United States for Use of Forsberg
No. 50
Argued October 15, 1925
Decided March 1, 1926
270 U.S. 349
ERROR TO THE CIRCUIT COURT OF APPEALS
FOR THE FOURTH CIRCUIT
Syllabus
1. A bill of exceptions is not valid as to any matter that was not excepted to at the trial, and cannot incorporate into the record nunc pro tunc, as of the time when an exception should have been taken, one which in fact was not then taken. P. 356.
2. In a law case tried by the district court without a jury (Rev.Stats. §§ 649, 700) where there are no special findings of fact and no exceptions to rulings of law taken during the trial and preserved by bill of exceptions, questions relating to matters of fact or conclusions of law embodied in the general finding are not reviewable. P. 355.
3. But preliminary rulings on the pleadings made by the district court under its general authority, before the issues are submitted under the statutory stipulation, are reviewable as in ordinary cases, independently of the statute. P. 357.
4. Under the Materialmen’s Act, if suit on a contractor’s bond be not brought by the United States "within six months from the completion and final settlement" of the contract, suit by any person who supplied labor or materials, etc., may be brought in the name of the United States, "within one year after the performance and final settlement of the contract," but not later. Held that allegations in the use plaintiff’s declaration and in intervening petitions that the contract was "completed and final settlement had" on a date specified, more than six months, but within a year, before institution of the suit, were not mere conclusions of law, but allegations of fact. P. 358.
5 Amendments in such a suit which do not set up a new cause of action, but merely supplement the defective statement of previously existing rights, relate back, and may be filed after expiration of the year following final settlement. So held where the amendments brought in a supplementary contract amending, but not otherwise affecting, the original construction contract. P. 359.
6. The strict letter of an Act must yield to its evident spirit and purpose when this is necessary to effectuate the intent, and unjust or absurd consequences are to be avoided if possible. P. 359.
7. The Materialmen’s Act provides that, where suit is instituted by a creditor or creditors, only one action shall be brought, which must be within one year from " performance and final settlement" of the contract, and any creditor may file his claim and be made a party within one year from the completion of the "work" under the contract, and not later. Held, in view of the remedial purpose of the Act and the liberal construction called for, that intervening claimants, like original plaintiffs, have one year from final settlement. P. 360.
8. Amendments held germane to causes of action originally alleged. P. 362.

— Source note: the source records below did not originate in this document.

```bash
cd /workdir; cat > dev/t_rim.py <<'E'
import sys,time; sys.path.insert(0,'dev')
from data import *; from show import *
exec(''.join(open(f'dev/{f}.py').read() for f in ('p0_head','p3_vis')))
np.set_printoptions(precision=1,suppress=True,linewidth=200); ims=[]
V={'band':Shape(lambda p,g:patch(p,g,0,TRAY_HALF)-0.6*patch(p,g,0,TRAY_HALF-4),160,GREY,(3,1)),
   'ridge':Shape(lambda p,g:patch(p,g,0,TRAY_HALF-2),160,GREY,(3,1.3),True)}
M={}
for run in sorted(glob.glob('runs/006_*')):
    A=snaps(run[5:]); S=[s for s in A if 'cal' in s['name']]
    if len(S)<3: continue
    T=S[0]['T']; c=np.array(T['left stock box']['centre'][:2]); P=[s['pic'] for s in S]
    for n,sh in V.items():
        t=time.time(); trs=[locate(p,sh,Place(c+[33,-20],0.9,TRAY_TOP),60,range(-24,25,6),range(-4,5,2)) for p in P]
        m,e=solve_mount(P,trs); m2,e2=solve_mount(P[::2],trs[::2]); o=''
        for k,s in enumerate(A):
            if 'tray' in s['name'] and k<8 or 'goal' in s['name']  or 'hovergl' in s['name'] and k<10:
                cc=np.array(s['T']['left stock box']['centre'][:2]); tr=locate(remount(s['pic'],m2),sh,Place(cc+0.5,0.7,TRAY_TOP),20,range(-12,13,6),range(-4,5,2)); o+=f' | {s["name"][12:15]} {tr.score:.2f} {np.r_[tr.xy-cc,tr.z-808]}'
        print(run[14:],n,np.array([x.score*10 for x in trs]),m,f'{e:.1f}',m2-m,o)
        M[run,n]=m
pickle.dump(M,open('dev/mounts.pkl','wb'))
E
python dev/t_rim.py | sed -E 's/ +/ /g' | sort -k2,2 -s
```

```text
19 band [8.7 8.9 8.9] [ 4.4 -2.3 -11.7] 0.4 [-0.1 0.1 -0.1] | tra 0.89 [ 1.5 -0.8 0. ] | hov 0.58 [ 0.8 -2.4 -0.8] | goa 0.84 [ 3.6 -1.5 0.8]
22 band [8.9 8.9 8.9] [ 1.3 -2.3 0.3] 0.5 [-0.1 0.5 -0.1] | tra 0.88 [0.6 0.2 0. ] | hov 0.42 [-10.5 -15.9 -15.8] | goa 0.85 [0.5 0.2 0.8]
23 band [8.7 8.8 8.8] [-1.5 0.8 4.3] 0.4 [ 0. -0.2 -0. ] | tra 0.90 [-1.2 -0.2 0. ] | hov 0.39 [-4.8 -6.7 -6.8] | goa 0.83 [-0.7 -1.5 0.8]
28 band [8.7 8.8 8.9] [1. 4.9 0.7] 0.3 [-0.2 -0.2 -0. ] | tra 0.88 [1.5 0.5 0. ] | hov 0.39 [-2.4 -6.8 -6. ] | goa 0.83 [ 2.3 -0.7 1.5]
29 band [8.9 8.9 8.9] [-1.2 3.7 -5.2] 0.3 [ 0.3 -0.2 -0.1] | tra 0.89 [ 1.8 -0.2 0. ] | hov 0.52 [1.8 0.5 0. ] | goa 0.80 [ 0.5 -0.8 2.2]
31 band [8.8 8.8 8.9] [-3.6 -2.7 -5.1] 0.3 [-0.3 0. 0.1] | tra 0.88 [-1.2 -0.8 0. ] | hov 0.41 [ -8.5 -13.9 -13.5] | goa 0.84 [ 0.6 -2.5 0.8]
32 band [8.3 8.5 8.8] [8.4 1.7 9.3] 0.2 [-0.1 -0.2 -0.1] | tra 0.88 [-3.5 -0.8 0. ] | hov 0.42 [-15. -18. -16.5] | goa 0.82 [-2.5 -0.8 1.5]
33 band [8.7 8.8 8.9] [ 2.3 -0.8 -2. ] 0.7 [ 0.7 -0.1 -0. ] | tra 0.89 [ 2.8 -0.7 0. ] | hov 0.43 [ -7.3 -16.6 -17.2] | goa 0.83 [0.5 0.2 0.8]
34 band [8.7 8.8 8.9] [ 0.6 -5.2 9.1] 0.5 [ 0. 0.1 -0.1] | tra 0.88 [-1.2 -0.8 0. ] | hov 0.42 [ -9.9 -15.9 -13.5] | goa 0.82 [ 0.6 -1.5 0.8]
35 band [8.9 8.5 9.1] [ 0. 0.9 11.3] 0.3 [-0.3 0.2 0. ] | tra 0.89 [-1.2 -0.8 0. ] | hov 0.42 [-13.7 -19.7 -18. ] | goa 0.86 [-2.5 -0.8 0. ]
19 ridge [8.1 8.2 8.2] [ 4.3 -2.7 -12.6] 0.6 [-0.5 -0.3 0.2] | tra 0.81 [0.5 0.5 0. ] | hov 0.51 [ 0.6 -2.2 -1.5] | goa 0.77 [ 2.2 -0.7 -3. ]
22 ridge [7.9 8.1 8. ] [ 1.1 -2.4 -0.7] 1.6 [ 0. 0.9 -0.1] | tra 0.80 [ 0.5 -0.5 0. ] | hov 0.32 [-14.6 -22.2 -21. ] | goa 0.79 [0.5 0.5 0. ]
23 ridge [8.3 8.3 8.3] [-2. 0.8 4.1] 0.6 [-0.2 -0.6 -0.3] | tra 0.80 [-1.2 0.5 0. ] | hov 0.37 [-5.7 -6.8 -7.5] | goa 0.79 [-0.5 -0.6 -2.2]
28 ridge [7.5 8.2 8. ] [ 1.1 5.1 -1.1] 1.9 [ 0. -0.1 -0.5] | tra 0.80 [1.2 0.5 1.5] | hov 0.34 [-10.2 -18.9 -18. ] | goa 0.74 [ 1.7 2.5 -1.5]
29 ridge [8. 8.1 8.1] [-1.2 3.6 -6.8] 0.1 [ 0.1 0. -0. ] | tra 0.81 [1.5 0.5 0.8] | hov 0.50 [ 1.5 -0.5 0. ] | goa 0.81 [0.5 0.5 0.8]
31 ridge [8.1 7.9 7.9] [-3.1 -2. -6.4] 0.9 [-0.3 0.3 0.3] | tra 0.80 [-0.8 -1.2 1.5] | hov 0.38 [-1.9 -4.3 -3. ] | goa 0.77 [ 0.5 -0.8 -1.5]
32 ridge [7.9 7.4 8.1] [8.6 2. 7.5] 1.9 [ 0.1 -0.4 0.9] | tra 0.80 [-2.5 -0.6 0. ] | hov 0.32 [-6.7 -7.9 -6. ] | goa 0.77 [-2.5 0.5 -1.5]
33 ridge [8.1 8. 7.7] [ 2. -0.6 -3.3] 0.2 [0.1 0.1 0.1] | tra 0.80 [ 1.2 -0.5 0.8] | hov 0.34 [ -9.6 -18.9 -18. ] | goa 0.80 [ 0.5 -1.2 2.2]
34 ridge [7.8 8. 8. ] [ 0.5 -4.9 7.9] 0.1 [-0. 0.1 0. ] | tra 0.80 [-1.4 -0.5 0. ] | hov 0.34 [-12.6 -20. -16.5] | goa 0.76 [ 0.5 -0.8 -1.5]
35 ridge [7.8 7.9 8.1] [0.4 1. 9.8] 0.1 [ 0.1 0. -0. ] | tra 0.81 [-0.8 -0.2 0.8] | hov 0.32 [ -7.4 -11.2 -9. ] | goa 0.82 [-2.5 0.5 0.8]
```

9. A judgment of the district court may validly be entered at a term following that in which the case was heard and taken under advisement. P. 363.
298 F. 330 affirmed.
Error to a judgment of the circuit court of appeals which affirmed a judgment of the district court (298 F. 320) recovered by the plaintiffs and intervening claimants, in a suit against a contractor and surety, under the federal Materialmen’s Act.